Pasta Carbonara with Pork Belly and Fresh Peas - Adapeted from Bon Appetit


The thing that diff-erentiates this recipe from other carbonaras you may have had is the pork belly. Start the day before serving by rubbing a 1 lb. piece of fresh port belly with 1/2t kosher salt and 1/2t ground coriander. Place in a bag and refrigerate over night. Several hours before serving, place the pork in an oven proof pan along with 1 small onion, quartered, 1 small carrot, 1 rib of celery, 2 garlic cloves, 1/4t whole pepper corns, 1/2C dry white wine and chicken stock mixed, in any proportion you wish. Bring to a simmer and then place, covered, in a 275 F oven for about 2 1/2 hours, turning the pork occationally. Remove from the pan and allow to cool. Reserve the cooking liquid and bring to 1/2C total with addition of wine or stock.
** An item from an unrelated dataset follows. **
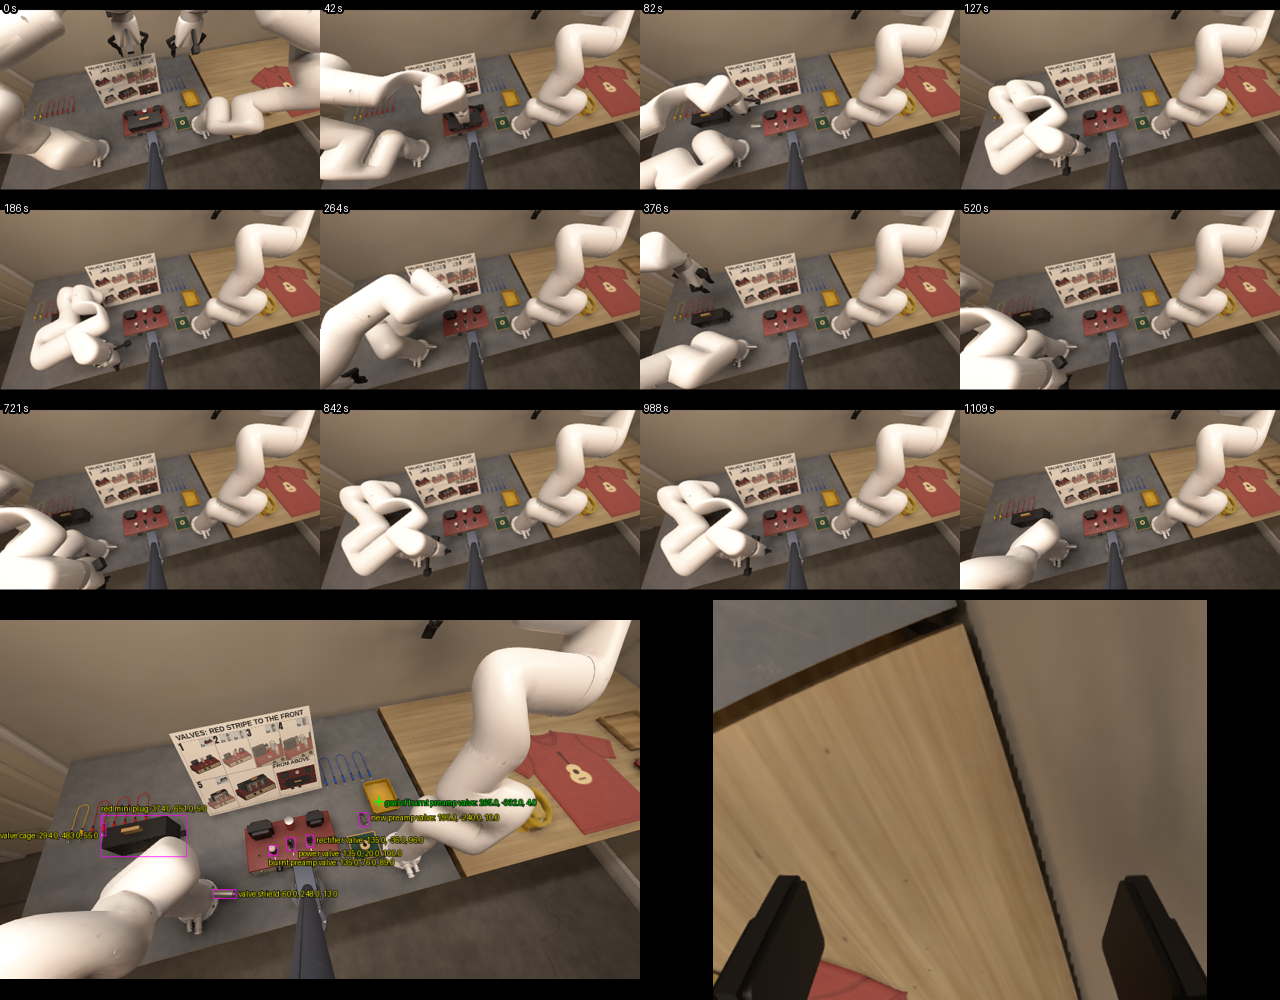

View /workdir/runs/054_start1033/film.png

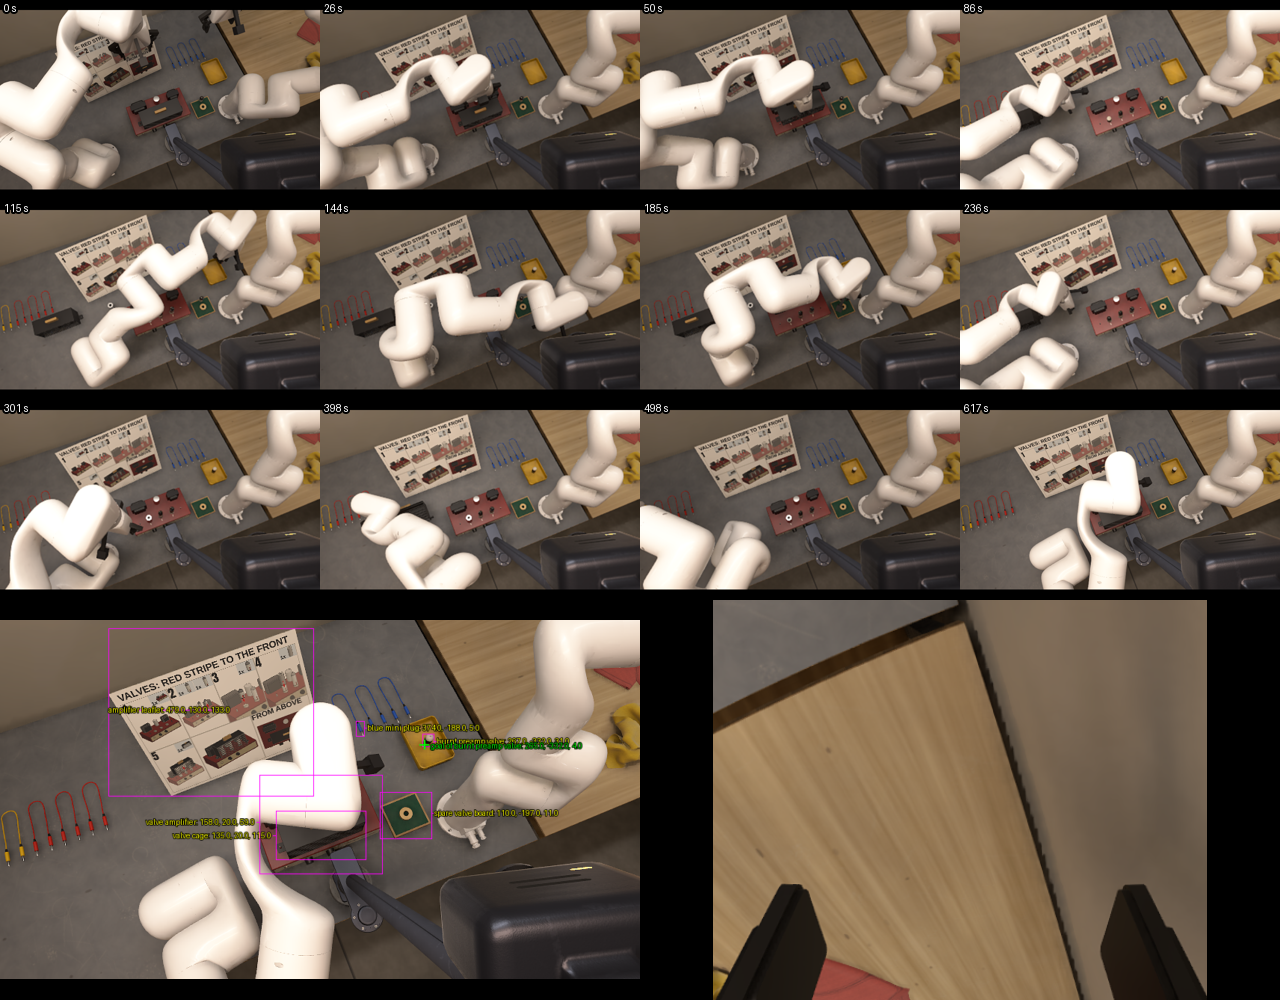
Boil the pasta of your choice. The recipe calls for spaghetti, but we used linguine and it will "sauce" 1 lb of pasta. While the pasta is cooking, beat together 2 eggs with 1/2C grated Pecarion Romano cheese and 1/4C parsley. Cut the rind and all but 1/2" of the fat from the pork and cut into 1/2" chunks. Fry the pork until nicely browned, adding 1 clove minced garlic near the end. Just before the pasta is done add 1 1/2C fresh peas. Drain the pasta and peas and return to the pan. Add the egg mixture and the reserved liquid, toss, and put the pasta, egg mix and peas into the skillet with the pork. Toss quickly and remove to the serving bowl. Top with some grated cheese.

We think the flavors added by the way the pork is prepared is well worth the extra work.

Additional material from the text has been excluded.